The median age in the city was 34.2 years. 28.8% of residents were under the age of 18; 7.9% were between the ages of 18 and 24; 28.1% were from 25 to 44; 22.9% were from 45 to 64; and 12.4% were 65 years of age or older. The gender makeup of the city was 47.7% male and 52.3% female.

===2000 census===
As of the census of 2000, there were 1,845 people, 683 households, and 499 families living in the city. The population density was 789.9 PD/sqmi. There were 720 housing units at an average density of 308.3 /sqmi. The racial makeup of the city was 97.67% White, 0.33% African American, 0.65% Native American, 0.05% Asian, 0.16% from other races, and 1.14% from two or more races. Hispanic or Latino of any race were 1.79% of the population. There are 9 Police officers, one for about every 200 citizens. And about the same for Firemen.

There were 683 households, out of which 41.3% had children under the age of 18 living with them, 55.1% were married couples living together, 12.3% had a female householder with no husband present, and 26.9% were non-families. 22.7% of all households were made up of individuals, and 8.5% had someone living alone who was 65 years of age or older.
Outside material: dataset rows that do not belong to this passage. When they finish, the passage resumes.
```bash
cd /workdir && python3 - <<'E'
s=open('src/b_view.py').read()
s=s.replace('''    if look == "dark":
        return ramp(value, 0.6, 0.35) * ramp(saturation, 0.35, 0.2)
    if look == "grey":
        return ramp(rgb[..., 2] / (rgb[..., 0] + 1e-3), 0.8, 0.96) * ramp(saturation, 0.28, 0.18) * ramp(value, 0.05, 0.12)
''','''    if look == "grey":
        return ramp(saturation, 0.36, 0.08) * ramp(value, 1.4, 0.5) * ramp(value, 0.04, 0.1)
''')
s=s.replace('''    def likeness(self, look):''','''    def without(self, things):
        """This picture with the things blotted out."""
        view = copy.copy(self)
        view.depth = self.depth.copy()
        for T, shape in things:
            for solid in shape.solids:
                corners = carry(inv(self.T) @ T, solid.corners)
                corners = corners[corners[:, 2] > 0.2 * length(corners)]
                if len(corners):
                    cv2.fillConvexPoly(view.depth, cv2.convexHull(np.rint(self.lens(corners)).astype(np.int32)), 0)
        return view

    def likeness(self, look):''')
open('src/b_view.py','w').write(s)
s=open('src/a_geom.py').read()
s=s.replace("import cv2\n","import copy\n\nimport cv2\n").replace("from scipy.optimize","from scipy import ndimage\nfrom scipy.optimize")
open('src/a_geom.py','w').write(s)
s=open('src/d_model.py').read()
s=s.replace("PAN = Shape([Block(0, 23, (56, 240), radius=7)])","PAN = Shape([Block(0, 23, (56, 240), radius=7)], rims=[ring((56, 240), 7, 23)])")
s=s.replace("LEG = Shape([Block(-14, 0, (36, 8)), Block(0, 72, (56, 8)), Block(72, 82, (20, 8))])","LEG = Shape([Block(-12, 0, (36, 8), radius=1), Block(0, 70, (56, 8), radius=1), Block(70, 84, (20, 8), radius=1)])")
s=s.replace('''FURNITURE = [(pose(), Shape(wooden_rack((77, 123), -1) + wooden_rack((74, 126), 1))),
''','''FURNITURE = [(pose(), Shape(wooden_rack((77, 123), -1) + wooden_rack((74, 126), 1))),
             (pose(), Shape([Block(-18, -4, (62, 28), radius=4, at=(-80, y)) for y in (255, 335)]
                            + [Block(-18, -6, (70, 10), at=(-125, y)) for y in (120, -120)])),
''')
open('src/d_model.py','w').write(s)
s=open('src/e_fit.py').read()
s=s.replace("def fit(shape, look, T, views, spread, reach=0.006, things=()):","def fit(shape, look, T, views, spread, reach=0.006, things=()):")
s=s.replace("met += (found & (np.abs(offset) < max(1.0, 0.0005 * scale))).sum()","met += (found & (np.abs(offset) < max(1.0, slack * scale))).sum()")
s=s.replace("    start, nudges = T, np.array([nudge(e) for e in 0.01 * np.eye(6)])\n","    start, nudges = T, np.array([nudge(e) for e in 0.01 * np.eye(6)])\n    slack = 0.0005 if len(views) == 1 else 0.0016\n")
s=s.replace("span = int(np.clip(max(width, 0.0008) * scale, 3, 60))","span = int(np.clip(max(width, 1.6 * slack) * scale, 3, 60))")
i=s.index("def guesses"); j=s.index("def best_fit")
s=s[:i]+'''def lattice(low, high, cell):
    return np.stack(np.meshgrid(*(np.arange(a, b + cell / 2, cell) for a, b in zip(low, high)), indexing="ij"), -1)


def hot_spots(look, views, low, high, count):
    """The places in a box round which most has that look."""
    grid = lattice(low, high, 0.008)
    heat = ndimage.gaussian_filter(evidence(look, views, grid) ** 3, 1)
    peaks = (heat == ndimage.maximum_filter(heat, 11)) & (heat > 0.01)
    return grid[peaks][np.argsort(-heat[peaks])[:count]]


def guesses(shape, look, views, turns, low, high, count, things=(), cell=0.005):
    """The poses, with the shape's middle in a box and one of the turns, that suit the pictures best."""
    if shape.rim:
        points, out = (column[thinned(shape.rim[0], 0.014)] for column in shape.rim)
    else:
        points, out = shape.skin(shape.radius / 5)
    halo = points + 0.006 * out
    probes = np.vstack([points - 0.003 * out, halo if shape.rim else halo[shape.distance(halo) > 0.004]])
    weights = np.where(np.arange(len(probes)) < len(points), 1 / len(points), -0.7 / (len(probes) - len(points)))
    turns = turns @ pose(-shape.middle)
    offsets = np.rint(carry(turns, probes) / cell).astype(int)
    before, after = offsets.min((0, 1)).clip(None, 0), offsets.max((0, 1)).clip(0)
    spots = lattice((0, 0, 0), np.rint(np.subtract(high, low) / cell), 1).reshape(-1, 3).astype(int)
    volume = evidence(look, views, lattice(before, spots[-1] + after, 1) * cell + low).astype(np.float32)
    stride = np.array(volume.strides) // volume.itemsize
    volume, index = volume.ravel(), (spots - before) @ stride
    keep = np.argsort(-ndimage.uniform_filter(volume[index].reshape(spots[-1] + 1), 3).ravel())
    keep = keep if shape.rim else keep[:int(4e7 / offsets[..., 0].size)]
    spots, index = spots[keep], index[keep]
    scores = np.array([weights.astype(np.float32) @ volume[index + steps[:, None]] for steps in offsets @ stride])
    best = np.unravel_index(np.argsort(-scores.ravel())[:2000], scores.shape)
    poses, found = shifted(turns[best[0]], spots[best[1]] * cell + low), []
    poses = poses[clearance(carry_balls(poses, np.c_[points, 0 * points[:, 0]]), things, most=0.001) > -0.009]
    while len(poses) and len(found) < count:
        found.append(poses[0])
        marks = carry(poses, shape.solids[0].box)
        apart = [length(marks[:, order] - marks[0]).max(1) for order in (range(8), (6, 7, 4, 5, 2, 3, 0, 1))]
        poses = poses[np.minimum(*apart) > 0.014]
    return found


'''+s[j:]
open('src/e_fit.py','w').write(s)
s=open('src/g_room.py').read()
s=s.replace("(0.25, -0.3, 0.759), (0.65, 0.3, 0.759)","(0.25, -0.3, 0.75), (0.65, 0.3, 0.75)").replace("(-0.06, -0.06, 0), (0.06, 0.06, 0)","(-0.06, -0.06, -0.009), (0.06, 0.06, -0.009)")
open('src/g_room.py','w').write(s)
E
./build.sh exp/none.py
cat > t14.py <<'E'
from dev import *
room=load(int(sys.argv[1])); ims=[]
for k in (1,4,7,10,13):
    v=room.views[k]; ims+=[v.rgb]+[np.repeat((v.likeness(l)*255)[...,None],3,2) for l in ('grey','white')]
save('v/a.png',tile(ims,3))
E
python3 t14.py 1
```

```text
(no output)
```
The average household size was 2.62 and the average family size was 3.08.

In the city the population was spread out, with 28.9% under the age of 18, 9.1% from 18 to 24, 31.3% from 25 to 44, 20.4% from 45 to 64, and 10.3% who were 65 years of age or older. The median age was 32 years. For every 100 females, there were 94.6 males. For every 100 females age 18 and over, there were 87.7 males.

The median income for a household in the city was $36,111, and the median income for a family was $39,722. Males had a median income of $28,167 versus $21,920 for females. The per capita income for the city was $14,858. About 9.9% of families and 12.3% of the population were below the poverty line, including 15.9% of those under age 18 and 12.0% of those age 65 or over.